= The Purple Gang (British band) =

British rock band

The Purple Gang are a British rock band active intermittently since the 1960s. They were originally associated with the London psychedelic scene. They released their debut album, The Purple Gang Strikes in 1968, with one track, "Granny Takes a Trip" banned from being broadcast by the BBC.

==History==
Although they were associated with the London psychedelic music scene, they originated in Stockport, then in Cheshire, as The Young Contemporaries jugband. The band adopted the name, The Purple Gang, when they changed their image to the well-dressed, clean-cut "gangster" style in the 1960s. In London, they engaged Joe Boyd as their record producer, and shared a studio with Pink Floyd as they recorded their first single, "Granny Takes A Trip", named after the eponymous shop in the Kings Road, London. Pink Floyd were making their own first single, "Arnold Layne", at the time.

The BBC spotted the word 'trip' in the title and, assuming it to be a reference to LSD, banned the record from their airwaves. Also noting that the band's lead singer at the time (Pete Walker) was nicknamed 'Lucifer', the BBC Controller said "... a song with a dubious title designed to corrupt the nation's youth – and a band that boasts a warlock for a singer will not be tolerated by any decent society..." An album, The Purple Gang Strikes was released in 1968, but failed to sell, although Pirate radio station DJs such as John Peel praised the group. The band continued during the early 1970s, with a slightly different line-up.

In 1998 the band reformed and recorded an album, Night of the Uncool, with several new songs by Joe Beard, some of which were produced by Gerry Robinson, the mandolin and harmonica player from the original 1967 line-up. From 1999, their new lead vocalist was Stuart Pevitt (born 27 December 1952, Sale, Cheshire, England). They enjoyed some commercial success in Eastern Europe; in Bulgaria and Hungary one of their singles, "Sunset Over the Mersey", entered the national charts.

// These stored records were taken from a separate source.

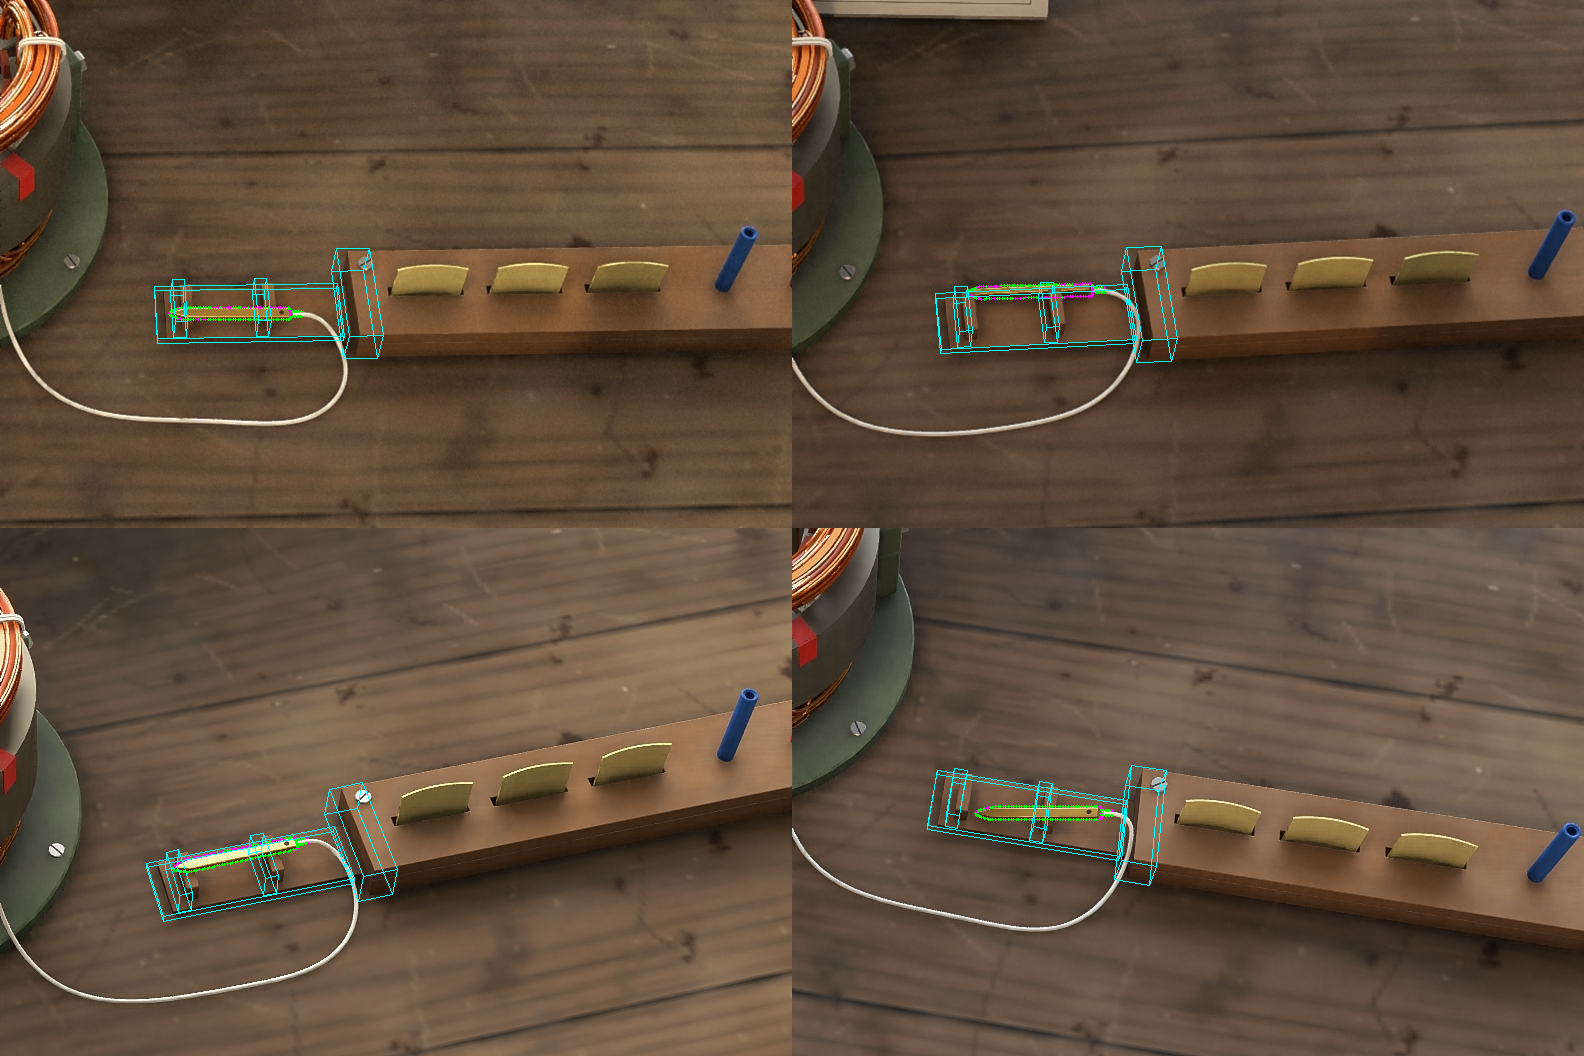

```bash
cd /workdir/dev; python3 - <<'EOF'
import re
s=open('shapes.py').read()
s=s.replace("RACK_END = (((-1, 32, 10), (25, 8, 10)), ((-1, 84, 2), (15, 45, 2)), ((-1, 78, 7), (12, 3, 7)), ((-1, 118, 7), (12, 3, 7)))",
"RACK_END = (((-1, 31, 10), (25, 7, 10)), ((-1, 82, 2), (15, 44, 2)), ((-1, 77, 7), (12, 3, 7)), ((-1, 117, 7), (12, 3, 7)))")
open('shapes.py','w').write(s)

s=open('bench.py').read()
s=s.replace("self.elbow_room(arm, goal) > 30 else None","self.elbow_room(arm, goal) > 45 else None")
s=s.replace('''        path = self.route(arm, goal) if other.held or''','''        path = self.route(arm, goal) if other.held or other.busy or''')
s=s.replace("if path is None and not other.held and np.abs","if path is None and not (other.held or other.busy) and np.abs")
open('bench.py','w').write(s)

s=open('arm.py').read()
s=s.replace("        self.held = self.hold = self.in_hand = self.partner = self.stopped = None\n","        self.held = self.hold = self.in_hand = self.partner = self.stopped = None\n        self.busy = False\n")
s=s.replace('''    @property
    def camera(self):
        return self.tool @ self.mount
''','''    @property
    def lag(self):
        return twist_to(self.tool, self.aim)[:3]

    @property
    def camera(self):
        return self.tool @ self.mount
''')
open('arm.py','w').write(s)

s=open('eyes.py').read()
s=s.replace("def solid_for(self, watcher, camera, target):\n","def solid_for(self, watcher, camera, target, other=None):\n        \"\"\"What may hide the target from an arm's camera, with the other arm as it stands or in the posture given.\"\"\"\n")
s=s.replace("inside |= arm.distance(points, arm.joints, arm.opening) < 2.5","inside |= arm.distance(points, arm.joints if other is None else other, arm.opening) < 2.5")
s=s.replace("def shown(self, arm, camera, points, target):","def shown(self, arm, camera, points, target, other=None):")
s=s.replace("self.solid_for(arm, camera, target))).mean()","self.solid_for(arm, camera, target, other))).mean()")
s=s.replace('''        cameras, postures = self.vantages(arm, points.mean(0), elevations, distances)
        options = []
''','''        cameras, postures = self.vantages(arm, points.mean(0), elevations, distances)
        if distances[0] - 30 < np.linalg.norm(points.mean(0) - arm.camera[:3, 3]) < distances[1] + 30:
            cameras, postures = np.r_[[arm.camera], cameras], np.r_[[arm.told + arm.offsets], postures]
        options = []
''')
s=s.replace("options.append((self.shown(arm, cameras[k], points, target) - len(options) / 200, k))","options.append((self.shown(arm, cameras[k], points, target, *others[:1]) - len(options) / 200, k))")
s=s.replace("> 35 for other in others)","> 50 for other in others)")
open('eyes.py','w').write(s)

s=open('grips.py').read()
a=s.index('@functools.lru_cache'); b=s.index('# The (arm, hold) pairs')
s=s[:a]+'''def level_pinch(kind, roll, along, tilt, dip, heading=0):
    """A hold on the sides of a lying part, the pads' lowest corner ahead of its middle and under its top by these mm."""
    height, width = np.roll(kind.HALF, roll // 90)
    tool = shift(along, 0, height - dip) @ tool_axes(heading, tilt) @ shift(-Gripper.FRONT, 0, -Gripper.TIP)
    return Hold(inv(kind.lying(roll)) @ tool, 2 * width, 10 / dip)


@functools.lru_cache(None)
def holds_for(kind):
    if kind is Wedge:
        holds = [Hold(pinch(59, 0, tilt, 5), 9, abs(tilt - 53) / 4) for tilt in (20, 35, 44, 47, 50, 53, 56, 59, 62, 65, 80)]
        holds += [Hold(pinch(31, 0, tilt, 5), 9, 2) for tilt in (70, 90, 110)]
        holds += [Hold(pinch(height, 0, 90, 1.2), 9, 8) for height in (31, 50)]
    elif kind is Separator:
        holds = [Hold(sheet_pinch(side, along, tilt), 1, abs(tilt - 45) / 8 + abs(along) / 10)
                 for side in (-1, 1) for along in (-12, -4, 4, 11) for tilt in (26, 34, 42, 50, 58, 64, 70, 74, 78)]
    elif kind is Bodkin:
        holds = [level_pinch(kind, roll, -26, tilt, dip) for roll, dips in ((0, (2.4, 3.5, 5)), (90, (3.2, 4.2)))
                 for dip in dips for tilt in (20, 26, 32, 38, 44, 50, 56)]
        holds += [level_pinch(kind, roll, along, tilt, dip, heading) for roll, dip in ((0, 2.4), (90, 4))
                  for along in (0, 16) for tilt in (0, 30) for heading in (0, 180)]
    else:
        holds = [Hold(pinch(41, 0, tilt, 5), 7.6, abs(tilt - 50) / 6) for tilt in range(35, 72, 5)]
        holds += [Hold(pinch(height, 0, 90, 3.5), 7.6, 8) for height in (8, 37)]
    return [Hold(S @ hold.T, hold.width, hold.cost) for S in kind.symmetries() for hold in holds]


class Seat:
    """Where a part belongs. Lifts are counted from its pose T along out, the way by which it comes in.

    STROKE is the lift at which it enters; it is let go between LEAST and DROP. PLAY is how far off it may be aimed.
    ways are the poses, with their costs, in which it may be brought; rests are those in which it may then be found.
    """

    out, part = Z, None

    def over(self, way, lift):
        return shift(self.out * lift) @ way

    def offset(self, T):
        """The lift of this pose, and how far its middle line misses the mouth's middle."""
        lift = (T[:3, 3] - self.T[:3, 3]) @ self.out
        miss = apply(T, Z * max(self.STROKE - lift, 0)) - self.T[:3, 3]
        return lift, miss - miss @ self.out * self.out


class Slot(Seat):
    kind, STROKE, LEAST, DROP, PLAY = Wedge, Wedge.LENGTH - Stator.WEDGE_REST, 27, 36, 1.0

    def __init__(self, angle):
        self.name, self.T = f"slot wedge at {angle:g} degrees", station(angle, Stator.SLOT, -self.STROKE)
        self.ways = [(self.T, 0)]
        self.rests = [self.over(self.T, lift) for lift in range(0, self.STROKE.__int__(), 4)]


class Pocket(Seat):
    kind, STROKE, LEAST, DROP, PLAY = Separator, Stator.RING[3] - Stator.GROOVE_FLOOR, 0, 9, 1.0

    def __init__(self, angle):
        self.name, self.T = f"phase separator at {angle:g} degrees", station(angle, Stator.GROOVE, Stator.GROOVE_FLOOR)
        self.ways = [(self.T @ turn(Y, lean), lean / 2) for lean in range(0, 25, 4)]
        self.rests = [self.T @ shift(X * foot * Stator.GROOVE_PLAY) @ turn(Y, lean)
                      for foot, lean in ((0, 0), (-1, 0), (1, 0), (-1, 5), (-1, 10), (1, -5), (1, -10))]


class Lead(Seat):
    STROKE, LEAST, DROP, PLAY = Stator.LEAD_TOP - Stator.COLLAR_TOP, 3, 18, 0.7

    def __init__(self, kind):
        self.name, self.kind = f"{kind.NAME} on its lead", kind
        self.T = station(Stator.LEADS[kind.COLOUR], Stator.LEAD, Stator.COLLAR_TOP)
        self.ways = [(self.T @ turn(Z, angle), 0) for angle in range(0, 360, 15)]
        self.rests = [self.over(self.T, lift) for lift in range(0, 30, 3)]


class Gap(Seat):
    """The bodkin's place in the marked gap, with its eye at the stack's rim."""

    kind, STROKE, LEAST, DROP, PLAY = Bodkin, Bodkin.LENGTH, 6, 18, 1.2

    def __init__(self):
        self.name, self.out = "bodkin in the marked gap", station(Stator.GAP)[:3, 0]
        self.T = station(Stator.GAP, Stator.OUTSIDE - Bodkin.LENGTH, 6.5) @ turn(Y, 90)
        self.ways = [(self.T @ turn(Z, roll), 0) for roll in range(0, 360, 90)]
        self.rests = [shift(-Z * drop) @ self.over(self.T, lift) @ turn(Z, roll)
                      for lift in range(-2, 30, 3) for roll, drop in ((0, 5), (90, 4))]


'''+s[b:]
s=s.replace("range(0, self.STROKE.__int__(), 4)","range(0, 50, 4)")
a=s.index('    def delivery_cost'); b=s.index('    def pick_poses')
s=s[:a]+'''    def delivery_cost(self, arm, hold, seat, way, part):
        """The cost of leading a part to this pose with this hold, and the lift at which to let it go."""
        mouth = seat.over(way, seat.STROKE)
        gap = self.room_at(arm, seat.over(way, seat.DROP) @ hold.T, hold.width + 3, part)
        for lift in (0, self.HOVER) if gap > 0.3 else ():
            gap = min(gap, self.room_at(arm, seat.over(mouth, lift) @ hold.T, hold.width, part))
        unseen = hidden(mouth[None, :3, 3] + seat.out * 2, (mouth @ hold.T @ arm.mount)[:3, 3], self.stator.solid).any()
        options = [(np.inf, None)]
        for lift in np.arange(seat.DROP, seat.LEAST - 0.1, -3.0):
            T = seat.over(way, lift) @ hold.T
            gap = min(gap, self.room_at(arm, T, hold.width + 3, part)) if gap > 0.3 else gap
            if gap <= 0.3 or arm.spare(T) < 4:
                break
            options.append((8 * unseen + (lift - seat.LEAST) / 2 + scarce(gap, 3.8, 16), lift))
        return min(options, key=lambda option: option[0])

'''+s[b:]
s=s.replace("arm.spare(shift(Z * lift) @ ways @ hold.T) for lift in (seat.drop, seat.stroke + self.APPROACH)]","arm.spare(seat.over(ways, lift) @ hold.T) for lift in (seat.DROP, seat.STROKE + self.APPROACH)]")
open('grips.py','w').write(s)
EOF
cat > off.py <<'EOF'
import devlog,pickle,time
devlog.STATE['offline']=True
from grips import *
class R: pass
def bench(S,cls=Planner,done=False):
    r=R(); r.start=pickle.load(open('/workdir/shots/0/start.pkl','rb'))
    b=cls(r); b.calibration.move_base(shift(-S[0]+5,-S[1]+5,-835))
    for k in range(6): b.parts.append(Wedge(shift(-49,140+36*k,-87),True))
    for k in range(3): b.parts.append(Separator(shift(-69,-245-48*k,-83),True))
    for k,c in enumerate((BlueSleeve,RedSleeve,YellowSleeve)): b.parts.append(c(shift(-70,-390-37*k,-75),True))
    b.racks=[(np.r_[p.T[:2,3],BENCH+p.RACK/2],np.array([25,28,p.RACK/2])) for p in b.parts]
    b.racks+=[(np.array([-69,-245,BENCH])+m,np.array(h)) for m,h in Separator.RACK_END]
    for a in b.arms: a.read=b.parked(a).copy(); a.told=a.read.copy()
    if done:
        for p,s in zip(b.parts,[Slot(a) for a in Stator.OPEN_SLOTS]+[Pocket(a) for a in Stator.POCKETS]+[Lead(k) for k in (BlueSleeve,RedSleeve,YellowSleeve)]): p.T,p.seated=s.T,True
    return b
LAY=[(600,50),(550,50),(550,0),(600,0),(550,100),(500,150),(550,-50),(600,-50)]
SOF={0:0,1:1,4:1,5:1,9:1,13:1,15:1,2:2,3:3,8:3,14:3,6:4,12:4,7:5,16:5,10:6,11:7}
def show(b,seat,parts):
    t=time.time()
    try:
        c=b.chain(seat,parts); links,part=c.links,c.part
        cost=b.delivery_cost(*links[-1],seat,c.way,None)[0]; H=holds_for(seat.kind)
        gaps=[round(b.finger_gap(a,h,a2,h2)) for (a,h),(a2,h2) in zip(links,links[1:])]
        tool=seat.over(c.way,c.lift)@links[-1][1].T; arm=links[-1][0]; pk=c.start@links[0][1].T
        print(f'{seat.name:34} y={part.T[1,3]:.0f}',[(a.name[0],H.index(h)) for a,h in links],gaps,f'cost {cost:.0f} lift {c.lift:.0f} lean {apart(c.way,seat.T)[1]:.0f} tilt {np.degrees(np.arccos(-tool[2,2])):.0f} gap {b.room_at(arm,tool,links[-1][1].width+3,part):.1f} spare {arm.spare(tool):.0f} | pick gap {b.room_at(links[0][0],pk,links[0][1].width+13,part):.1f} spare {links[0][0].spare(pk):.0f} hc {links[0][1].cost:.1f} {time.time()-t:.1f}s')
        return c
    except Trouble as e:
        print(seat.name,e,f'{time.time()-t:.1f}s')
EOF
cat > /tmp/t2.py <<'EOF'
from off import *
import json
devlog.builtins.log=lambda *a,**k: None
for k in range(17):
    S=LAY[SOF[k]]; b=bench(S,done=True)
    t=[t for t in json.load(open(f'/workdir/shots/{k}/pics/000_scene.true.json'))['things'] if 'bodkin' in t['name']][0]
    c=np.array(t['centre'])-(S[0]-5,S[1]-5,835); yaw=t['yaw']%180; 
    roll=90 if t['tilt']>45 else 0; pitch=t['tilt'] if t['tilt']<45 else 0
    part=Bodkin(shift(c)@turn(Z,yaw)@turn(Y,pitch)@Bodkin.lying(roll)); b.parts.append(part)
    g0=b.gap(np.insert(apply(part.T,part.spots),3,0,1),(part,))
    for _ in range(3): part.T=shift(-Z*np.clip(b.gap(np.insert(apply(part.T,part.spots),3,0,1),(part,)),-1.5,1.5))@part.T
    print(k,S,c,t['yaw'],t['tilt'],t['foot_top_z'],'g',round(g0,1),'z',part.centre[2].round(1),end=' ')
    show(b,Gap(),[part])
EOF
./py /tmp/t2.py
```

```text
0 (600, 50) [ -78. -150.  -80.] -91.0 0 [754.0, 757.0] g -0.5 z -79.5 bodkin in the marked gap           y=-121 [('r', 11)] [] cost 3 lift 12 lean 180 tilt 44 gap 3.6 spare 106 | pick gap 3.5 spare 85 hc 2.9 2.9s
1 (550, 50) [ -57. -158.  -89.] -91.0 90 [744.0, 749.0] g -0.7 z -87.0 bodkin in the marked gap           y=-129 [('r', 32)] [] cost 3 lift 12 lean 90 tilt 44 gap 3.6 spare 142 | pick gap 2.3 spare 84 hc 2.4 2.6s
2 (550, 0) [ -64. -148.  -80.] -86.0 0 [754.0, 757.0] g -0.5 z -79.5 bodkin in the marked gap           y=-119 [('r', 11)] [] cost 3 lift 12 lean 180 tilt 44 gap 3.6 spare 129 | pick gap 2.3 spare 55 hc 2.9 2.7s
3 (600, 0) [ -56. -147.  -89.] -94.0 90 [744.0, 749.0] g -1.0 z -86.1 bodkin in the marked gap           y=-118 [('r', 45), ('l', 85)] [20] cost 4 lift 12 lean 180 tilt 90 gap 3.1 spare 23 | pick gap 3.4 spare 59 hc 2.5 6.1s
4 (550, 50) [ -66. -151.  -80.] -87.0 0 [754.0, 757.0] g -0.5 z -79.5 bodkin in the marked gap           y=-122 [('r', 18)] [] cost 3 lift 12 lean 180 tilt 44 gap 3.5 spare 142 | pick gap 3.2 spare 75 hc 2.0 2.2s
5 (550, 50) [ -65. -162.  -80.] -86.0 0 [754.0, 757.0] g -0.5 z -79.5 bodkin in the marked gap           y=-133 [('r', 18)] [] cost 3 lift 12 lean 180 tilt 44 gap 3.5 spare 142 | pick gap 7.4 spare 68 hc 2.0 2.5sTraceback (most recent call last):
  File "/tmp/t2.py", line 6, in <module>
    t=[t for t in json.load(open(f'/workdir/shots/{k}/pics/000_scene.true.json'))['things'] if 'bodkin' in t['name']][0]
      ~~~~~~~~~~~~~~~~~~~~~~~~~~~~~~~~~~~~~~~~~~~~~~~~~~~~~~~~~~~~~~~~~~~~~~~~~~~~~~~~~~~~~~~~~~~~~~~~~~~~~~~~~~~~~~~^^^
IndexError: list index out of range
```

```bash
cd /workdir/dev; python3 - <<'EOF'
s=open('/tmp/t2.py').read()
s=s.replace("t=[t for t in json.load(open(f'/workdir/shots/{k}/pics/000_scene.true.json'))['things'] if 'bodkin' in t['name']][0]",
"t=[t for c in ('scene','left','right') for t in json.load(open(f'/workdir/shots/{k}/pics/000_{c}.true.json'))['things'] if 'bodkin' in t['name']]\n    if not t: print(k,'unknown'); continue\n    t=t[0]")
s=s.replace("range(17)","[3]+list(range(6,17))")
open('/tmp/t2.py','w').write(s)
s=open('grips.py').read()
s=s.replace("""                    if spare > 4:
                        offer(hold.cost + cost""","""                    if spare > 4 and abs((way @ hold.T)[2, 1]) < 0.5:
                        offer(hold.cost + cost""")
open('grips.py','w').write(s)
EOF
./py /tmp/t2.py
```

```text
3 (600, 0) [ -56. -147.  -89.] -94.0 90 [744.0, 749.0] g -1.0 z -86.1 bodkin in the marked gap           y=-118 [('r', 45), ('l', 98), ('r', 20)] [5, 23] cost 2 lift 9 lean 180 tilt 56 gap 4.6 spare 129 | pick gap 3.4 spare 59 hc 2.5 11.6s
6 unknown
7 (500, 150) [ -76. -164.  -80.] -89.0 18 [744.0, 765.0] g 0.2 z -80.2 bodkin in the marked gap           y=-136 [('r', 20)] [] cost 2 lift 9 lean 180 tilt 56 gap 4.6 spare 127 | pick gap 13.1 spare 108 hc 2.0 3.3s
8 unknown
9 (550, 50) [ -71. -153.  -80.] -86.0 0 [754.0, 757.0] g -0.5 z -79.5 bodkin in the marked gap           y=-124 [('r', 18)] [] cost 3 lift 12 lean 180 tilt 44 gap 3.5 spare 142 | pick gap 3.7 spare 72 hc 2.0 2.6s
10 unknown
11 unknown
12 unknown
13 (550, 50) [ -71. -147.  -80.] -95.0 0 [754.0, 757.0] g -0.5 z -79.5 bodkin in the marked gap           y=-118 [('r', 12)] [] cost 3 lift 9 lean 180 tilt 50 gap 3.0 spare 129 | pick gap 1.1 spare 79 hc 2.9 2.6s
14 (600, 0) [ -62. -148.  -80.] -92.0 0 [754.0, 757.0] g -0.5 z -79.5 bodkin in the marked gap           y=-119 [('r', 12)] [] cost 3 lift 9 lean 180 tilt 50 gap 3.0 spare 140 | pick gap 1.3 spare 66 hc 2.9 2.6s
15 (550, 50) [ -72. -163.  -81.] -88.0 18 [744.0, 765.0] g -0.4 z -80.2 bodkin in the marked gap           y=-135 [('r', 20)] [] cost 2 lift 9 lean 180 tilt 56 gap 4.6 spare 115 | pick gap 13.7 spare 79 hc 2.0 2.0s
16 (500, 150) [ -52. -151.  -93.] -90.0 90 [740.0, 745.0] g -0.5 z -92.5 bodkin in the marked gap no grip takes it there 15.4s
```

In 2003 they re-released The Purple Gang Strikes on CD. It contained remixes of several of their 1967 songs, including the BBC-banned track "Granny Takes A Trip". Another track, "Madam Judge", was their reply to the latter's banning.

Most of their songs were written by their early members: guitarist Joe Beard (born Christopher John Beard, 28 November 1945 in Macclesfield, Cheshire), and organist Geoff Bowyer (born Geoffrey Paul Bowyer, 1948 in Leek, Staffordshire). Some other members were vocalist Pete Walker (born Peter John Walker, 1946 in Hyde, North Cheshire), jug / banjo player Ank Langley (born Trevor Langley, 1946 in Stockport, Cheshire) and mandolin / harmonica player Gerry Robinson (born David John Robinson, 1947 in Hyde). Their musical influences and styles are varied, from jug band, country and western, through psychedelic, to rock music.

The band's unofficial headquarters was The Castle Inn, Macclesfield, where they regularly practised and jammed for their enthusiastic local fans.

Beard's biography of the band, Taking the Purple - The Extraordinary Story of The Purple Gang - Granny Takes a Trip... and All That was published in 2024.

Beard and Robinson released a new CD in 2014 – We Meant No Harm.

Pevitt died of cancer in 2009, aged 56. Robinson died on 14 September 2024, aged 76.